HHF’s mission to fund hearing and balance research is only possible because of you.
The Hearing Restoration Project (HRP) is an international, collaborative research consortium focused on investigating inner ear hair cell regeneration using animal models to accelerate the timeline to a cure for hearing loss and tinnitus.
The Emerging Research Grants (ERG) program provides seed money to scientists researching underfunded areas of hearing and balance science, and for every dollar HHF invests, grantees receive on average $47 in major federal funding (2002–present).
Your generous support produced the following significant achievements this past year:
Ronna Hertzano, M.D., Ph.D., and Seth Ament, Ph.D., presented a cell census and atlas of cell types in the primary motor cortex of the mouse, marmoset, and human.
Bryan K. Ward, M.D., published a review of the history of surgery to treat Ménière’s disease, looking at how surgeons have been manipulating the membranous labyrinth to relieve episodes of vertigo while attempting to preserve hearing.
Using the chinchilla model, Vijaya Prakash Krishnan Muthaiah, Ph.D., found evidence of brain tissue damage from blast overpressure that results from mild traumatic brain injuries.
Anat V. Lubetzky, Ph.D., found that attentional resource-competition (the increased challenge to maintain position with a cognitive task) as well as a switch to a more automatic control of a stance took place simultaneously in her study examining how attention to a cognitive task affects balance.
Khaleel Razak, Ph.D., showed that older mice show difficulty with brain processing, whether or not they have significant hearing loss.
Ronna Hertzano, M.D., Ph.D., showed that data analysis of a large amount of information about individual cells, measuring them through multiple “omics” (such as genomics, transcriptomics, proteomics, epigenomics, and metabolomics), has advanced our understanding of biological sciences and medicine in an unprecedented way.

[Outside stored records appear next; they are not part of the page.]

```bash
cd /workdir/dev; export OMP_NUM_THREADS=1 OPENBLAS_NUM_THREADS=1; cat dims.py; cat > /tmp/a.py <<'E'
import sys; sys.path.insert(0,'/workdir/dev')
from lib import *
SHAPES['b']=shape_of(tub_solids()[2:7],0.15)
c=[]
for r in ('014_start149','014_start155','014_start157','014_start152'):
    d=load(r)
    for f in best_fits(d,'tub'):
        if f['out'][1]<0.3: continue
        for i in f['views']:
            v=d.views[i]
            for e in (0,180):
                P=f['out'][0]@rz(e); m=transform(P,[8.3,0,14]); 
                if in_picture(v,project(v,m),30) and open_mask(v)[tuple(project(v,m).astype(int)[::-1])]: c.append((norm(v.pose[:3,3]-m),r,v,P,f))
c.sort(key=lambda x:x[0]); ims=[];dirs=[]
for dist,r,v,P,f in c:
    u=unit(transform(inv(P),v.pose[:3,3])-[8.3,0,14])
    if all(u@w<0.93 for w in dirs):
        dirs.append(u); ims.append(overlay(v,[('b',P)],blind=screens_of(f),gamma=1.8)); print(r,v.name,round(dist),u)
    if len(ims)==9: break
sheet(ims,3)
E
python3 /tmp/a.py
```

Research results by Hari Bharadwaj, Ph.D., suggested that neural processing of the temporal coherence of auditory stimuli is atypical in autism spectrum disorder, helping to explain why children with autism may experience auditory sensory overload.
Nirmal Kumar Srinivasan, Ph.D., found that difficulties in spatial and temporal processing co-occur in older individuals and individuals with reduced hearing acuity, helping to pinpoint how older adults can better hear speech in noise.
From his study involving a more diverse set of tinnitus sufferers in age and hearing ability than previous work on the question, Harrison Lin, M.D., concluded that for detecting tinnitus in humans, the clinical utility of conventional auditory brainstem response measurement is limited.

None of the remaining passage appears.